Alas! the devil's in the details, such that it's hard to say whether the inspiration for the prayer was divine, or diabolical.
It's beyond question that Obama has energized a large constituency with signs and wonders of change in certain domains-- first of all, in the radical overhaul of campaigning and fundraising; in this area, there is real bottom-up participation and (I gather) an enthusiastic conviction that Obama is indeed an innovative agent of Change.
And there are certainly changes in campaign tactics; I've heard Obama fans exulting at how Obama fouls off one wingnut bean ball after the other, instead of standing there and getting plunked like previous Dem candidates. He'll wear out the pitchers, then swing for the fences! And, for a change, this one isn't to good to show flying spikes, or run full-tilt into the catcher. Go, Obama!
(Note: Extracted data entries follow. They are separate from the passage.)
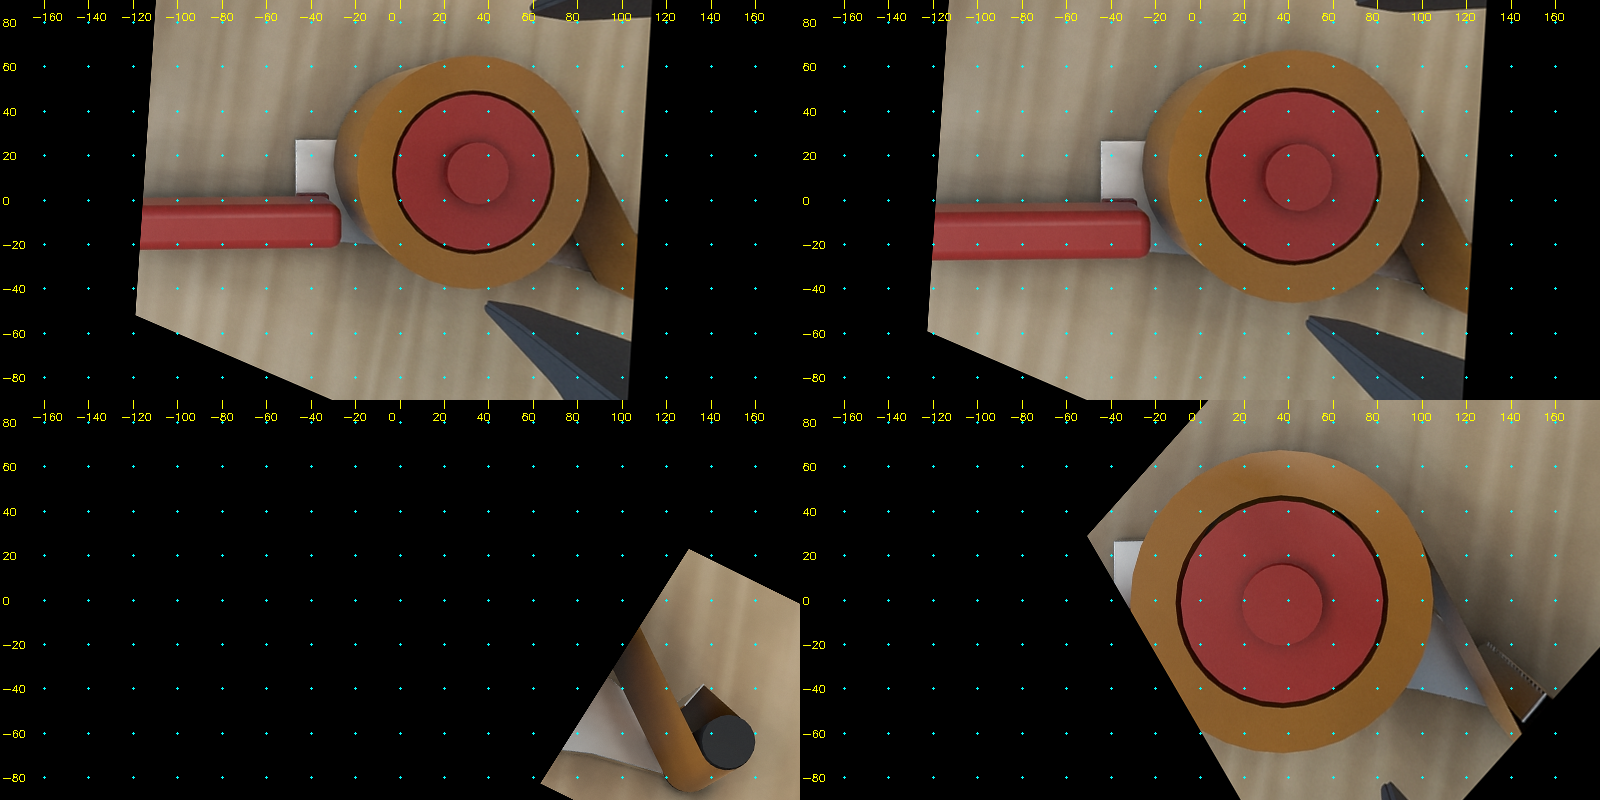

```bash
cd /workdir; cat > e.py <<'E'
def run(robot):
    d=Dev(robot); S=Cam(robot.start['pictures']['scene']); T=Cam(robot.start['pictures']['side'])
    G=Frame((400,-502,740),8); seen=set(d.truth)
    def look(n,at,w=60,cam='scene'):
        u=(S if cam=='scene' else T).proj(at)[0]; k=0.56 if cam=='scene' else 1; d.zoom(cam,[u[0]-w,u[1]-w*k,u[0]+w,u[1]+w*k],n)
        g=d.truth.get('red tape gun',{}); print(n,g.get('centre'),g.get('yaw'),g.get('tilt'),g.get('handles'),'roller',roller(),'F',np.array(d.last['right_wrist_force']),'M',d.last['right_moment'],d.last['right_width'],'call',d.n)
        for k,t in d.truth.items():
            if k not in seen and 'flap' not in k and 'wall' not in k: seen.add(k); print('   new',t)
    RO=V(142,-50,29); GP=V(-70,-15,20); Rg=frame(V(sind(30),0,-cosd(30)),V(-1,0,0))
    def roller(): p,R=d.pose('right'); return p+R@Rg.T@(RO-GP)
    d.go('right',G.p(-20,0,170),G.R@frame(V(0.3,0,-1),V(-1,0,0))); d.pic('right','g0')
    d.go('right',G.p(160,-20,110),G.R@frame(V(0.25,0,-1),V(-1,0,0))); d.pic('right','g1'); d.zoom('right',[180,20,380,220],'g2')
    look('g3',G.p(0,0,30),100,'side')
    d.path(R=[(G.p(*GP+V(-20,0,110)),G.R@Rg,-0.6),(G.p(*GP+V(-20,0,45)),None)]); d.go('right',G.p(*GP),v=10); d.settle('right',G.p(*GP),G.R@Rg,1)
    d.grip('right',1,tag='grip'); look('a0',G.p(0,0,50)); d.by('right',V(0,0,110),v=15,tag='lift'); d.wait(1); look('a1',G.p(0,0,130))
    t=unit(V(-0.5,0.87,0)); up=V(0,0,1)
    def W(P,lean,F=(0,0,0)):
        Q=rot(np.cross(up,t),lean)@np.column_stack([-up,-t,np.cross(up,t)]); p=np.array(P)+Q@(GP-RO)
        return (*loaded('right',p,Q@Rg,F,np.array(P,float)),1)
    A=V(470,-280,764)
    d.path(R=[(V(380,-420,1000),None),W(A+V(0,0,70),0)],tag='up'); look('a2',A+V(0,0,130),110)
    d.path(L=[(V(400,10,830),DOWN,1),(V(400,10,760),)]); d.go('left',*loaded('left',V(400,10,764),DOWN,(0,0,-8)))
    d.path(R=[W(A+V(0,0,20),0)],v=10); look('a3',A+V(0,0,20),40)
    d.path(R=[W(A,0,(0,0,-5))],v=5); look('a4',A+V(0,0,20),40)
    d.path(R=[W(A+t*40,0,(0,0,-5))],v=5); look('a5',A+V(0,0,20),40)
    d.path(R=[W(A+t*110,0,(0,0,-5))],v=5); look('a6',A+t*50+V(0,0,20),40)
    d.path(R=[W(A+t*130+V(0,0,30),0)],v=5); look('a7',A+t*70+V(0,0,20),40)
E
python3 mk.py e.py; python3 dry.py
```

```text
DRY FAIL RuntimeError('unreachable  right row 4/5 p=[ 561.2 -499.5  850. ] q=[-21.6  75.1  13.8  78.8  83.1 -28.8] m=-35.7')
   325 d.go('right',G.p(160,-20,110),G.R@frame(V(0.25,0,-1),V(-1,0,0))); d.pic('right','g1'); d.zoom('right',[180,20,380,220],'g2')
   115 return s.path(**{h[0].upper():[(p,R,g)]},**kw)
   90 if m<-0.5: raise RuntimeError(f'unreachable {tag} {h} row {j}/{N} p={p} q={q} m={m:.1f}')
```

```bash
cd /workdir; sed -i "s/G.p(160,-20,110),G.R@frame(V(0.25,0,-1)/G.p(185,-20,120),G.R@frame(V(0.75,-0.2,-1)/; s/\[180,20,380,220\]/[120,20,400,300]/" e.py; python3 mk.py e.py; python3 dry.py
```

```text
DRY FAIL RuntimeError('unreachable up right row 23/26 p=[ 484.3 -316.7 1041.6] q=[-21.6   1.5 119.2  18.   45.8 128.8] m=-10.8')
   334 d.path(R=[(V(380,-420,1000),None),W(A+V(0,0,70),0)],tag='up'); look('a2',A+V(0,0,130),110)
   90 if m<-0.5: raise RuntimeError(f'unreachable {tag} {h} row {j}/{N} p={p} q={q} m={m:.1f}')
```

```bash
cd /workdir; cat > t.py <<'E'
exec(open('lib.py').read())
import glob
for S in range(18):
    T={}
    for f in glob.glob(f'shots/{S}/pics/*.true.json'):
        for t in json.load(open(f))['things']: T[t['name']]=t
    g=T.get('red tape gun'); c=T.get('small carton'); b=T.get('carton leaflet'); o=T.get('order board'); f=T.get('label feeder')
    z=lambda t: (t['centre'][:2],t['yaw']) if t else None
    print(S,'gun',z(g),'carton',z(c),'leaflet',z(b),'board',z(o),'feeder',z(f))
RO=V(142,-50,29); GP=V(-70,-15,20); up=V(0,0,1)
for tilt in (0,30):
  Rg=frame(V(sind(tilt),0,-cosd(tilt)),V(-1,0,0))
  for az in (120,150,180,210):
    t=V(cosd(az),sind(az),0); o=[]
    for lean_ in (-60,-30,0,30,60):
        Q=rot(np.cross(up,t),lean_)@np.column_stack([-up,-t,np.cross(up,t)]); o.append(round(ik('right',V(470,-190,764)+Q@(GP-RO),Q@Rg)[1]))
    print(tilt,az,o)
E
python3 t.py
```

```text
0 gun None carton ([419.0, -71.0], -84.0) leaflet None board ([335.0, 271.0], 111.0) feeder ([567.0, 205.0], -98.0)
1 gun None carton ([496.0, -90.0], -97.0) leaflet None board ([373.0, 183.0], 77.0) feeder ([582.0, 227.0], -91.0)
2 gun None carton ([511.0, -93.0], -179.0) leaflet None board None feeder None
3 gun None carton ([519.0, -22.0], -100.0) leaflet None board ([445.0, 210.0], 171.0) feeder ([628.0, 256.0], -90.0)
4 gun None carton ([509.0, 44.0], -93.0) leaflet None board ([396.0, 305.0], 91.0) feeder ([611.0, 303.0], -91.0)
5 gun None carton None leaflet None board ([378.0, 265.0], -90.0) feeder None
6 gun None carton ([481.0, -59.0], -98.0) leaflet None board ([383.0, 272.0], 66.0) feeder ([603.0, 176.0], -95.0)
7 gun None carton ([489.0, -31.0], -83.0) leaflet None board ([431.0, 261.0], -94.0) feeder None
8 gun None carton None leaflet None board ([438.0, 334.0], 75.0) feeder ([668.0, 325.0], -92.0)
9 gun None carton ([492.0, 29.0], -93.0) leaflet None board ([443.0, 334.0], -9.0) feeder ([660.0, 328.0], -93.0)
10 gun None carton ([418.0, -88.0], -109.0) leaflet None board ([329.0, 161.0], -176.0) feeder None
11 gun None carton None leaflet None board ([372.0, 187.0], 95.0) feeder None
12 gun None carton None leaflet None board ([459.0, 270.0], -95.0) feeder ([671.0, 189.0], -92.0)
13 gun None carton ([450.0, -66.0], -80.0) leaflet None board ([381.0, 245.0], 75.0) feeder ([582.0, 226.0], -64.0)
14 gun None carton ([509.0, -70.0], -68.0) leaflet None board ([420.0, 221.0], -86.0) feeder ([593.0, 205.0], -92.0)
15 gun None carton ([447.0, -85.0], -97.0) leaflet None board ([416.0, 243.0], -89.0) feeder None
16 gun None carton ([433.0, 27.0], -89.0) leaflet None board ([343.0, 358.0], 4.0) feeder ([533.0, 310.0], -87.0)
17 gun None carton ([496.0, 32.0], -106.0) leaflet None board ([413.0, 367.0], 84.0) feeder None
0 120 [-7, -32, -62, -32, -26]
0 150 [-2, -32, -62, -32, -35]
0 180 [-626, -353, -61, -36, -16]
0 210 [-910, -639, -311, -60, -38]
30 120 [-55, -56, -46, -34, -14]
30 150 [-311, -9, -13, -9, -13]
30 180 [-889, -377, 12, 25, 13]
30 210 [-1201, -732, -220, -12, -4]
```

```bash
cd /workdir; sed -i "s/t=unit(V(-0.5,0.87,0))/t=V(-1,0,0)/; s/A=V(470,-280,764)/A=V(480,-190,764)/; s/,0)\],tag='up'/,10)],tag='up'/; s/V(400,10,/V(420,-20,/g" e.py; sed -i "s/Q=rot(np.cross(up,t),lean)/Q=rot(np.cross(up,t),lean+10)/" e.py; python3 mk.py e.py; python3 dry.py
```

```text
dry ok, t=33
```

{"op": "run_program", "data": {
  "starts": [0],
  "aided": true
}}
So the candidate and the campaign are certainly generating Changes that are felt like the Sun in "Here Comes the Sun", emanating from inside the campaign organization.
But how does this reconcile with the Unchanging mendacity, duplicity, hypocrisy, and prevarication that even a Reform Candidate by another name reserves the right to employ as needed-- when crowded by circumstances, as Twain often put it?
I muse thus because I just reviewed a laughably asinine response to a comment about Obama's strange new mock-Presidential Seal at HuffPo. I was struck by a comment in that thread from a businesslike Democratic pragmatist, who unsentimentally argued that the realpolitik is that Obama is wisely exploiting the frustrated civil-libertarians in his base in order to put his bona fides as a Staunch Defender of Homeland Security and Unremitting Foe of Terrorists beyond question.
So, whatever we may think or feel about it is "objectively" irrelevant.
The commenter felt that anyone who understood the first thing about politics would pick up the play, and not get their undergarments in such a twist. If you don't understand how the game is played, keep yer yaps shut!
It's like the Cop Show cliché where the cops beat the hell out of the undercover mole when they bust the gang, so it'll look good. It makes for a good collar, and safeguards the mole from reprisal-- a win/win outcome! What's a few bruises or a broken rib?
In this analogy, civil-libertarians are the mole. Obama is the cop who beats us up. All in a day's work; gotta take one for the team sometimes.
You may call this what you like, but it is most certainly not Change I Can Believe In.